El Asador Trinkete Borda, ubicado en Irún, se presenta como un templo del buen yantar y de la carne de calidad, asentado en un edificio histórico del siglo XVIII. Su emplazamiento privilegiado combina la serenidad de la naturaleza con la proximidad al centro urbano de Irún, a un paso de la encantadora localidad costera de Hondarribia y de la frontera con Francia.

Un Nombre con Historia y Tradición
El nombre del restaurante, Trinkete Borda, rinde homenaje a un "frontón cerrado" fundado en el año 1959, un espacio que añade un toque de identidad y tradición vasca al establecimiento. Este lugar no solo es un referente gastronómico, sino también un espacio acogedor, con estancias perfectas para disfrutar de cenas íntimas en familia o con amigos.
Especialidades a la Parrilla y Productos de Temporada
La especialidad de la casa son las carnes y pescados a la parrilla, preparados con maestría.

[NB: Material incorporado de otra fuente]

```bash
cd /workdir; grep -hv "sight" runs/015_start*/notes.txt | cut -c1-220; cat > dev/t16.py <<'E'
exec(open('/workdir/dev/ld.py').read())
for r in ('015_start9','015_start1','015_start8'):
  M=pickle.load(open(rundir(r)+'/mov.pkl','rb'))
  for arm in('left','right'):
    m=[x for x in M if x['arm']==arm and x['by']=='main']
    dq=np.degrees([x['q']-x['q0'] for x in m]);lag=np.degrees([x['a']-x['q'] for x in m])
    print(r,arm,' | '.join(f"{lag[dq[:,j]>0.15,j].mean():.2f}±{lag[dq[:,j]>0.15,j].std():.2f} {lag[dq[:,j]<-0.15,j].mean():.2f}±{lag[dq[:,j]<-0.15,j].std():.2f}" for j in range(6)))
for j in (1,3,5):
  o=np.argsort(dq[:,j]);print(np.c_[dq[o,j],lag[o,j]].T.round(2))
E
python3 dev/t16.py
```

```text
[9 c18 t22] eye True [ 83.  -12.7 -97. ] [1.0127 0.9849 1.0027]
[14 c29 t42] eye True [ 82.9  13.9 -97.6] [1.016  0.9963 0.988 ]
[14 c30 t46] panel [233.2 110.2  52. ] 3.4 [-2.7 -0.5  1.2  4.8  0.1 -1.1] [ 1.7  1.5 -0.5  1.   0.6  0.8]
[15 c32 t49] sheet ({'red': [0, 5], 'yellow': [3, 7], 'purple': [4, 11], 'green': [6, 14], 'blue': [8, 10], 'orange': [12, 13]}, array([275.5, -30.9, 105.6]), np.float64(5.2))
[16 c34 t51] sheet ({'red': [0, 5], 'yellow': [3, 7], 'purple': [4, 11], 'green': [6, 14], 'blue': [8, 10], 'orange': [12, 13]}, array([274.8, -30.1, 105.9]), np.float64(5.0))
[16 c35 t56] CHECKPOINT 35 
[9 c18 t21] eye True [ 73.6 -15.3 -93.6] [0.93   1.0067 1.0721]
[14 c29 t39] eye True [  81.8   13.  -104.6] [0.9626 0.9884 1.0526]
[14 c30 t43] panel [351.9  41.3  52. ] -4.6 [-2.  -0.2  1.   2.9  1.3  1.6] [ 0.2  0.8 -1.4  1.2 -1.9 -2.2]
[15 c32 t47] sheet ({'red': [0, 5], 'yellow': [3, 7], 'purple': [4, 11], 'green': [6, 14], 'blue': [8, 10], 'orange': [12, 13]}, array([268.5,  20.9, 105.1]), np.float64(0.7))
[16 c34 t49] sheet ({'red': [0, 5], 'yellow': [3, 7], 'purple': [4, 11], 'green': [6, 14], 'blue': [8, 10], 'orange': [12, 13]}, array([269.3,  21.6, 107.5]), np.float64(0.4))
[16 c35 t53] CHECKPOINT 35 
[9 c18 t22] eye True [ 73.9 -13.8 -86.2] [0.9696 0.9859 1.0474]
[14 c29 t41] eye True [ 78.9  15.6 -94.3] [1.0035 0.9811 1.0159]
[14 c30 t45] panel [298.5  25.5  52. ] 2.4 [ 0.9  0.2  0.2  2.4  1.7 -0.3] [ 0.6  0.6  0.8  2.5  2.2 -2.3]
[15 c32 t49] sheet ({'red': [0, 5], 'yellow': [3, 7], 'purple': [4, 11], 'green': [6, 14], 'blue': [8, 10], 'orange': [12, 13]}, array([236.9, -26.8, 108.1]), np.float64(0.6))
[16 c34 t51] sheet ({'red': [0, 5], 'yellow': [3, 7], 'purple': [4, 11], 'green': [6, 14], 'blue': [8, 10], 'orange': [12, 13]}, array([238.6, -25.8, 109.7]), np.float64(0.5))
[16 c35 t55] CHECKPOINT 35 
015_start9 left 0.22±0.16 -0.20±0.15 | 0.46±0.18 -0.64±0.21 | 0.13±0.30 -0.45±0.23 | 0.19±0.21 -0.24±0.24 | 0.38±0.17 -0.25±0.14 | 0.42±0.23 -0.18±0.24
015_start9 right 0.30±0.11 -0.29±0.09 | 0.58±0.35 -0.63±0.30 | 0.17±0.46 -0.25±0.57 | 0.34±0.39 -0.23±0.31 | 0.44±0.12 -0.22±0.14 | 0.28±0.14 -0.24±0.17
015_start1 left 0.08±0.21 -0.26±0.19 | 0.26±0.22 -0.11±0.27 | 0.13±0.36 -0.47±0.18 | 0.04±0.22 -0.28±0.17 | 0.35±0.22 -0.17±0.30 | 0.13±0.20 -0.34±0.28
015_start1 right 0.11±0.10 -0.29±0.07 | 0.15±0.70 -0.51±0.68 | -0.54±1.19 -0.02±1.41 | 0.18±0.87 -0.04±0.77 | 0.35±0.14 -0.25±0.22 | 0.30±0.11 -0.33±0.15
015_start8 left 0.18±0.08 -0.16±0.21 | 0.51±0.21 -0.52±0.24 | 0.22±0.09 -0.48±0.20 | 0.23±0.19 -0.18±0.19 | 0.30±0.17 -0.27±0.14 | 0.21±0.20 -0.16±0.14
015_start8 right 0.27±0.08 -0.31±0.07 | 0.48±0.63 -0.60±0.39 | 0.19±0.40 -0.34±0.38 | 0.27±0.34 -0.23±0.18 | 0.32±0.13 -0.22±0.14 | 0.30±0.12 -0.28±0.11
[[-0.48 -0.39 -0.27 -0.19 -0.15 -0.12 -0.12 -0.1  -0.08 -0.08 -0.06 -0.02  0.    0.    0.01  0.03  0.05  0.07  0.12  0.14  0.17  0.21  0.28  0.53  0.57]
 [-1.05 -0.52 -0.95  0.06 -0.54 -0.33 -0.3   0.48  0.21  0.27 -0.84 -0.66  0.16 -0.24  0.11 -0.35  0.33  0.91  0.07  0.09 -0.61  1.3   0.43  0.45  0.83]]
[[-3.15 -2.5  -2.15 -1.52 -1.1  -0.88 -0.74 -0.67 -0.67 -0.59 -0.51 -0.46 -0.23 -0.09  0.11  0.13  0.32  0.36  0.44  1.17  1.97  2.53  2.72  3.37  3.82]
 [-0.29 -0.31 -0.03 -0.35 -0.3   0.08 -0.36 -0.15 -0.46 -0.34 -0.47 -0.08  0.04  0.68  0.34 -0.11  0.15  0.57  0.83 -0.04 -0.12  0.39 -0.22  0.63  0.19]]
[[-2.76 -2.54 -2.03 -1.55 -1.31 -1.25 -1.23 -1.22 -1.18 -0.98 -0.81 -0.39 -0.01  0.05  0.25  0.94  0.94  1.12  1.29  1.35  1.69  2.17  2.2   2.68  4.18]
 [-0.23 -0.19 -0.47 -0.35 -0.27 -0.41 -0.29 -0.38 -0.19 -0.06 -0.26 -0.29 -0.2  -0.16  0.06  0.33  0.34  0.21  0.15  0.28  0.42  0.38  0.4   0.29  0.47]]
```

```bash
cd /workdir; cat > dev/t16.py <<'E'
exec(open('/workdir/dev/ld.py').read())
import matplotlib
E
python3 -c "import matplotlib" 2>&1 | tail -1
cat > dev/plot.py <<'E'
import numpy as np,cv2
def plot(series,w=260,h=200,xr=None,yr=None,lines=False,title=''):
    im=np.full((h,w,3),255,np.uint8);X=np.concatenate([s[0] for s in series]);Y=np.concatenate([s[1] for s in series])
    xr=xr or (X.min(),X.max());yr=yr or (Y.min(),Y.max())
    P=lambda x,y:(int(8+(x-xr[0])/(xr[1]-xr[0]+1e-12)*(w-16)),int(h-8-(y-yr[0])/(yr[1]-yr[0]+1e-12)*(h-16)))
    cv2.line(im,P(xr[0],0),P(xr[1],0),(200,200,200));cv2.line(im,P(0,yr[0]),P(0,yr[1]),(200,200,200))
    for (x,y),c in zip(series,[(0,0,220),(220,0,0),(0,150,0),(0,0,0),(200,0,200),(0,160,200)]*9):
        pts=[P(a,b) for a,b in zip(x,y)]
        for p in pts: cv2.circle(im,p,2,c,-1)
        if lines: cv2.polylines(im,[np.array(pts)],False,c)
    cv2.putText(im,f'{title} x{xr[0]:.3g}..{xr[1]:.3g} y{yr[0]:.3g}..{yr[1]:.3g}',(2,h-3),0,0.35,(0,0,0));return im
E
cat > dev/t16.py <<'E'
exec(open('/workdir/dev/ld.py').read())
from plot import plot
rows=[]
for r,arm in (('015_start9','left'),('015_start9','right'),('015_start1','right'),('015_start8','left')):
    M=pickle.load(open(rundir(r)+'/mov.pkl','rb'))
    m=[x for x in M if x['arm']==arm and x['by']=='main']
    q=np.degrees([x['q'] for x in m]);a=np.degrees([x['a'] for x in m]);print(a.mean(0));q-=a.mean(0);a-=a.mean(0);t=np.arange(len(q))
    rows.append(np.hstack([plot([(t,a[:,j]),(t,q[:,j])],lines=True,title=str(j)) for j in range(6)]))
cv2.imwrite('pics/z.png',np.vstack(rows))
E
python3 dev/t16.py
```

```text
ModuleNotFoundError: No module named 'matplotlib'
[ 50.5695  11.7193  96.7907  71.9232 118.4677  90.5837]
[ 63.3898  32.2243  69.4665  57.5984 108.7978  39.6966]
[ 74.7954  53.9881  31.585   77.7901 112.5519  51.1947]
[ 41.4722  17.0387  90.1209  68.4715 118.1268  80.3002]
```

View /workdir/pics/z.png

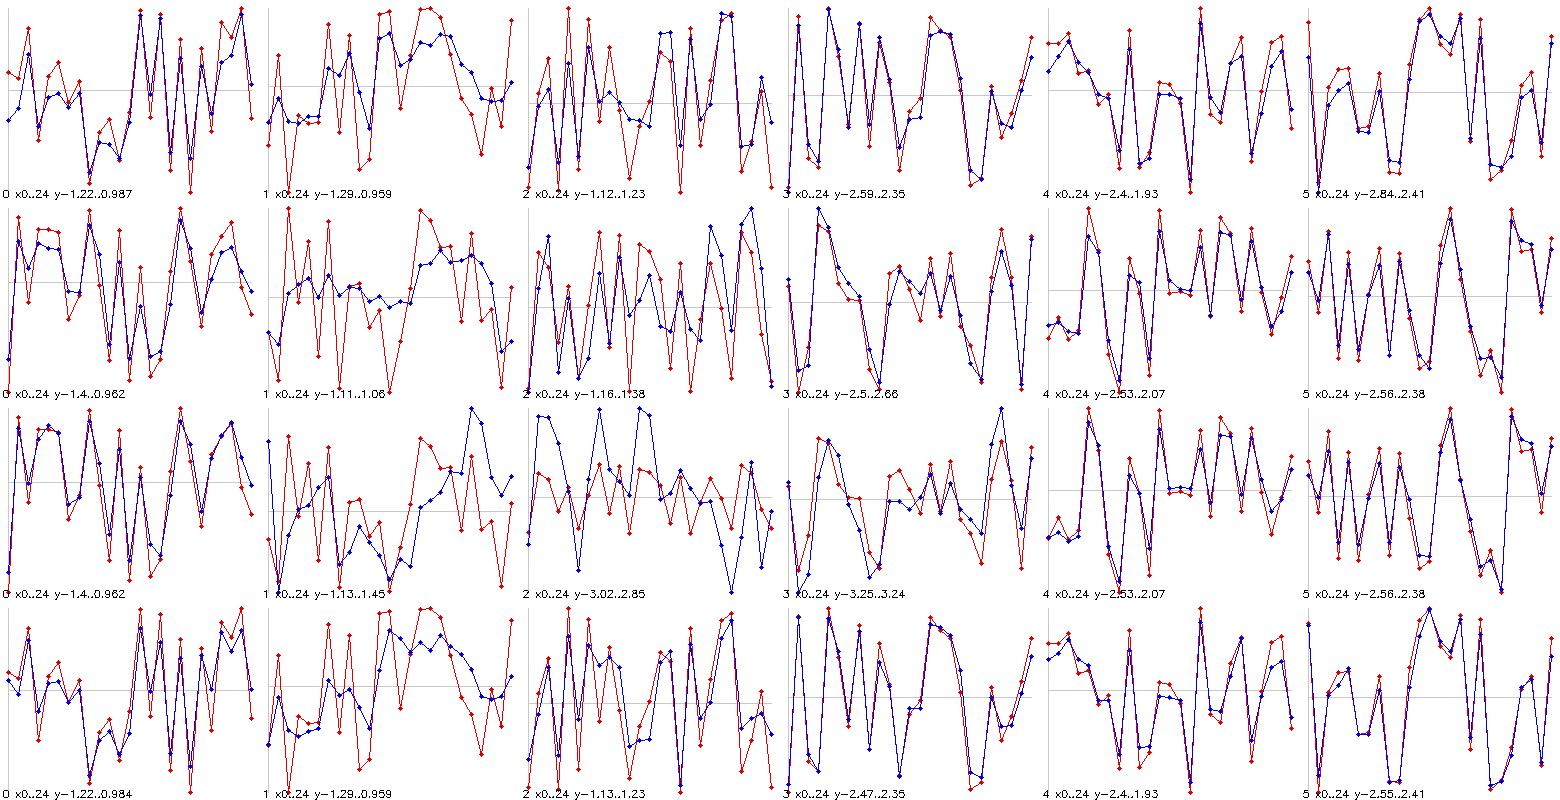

La carta ofrece una amplia variedad de platos tradicionales, enriquecidos con un toque de cocina de autor y elaborados con productos frescos, naturales y de la más alta calidad. La filosofía del restaurante se basa en la estacionalidad de los productos, respetando lo que la huerta ofrece en cada estación del año para potenciar su sabor y texturas.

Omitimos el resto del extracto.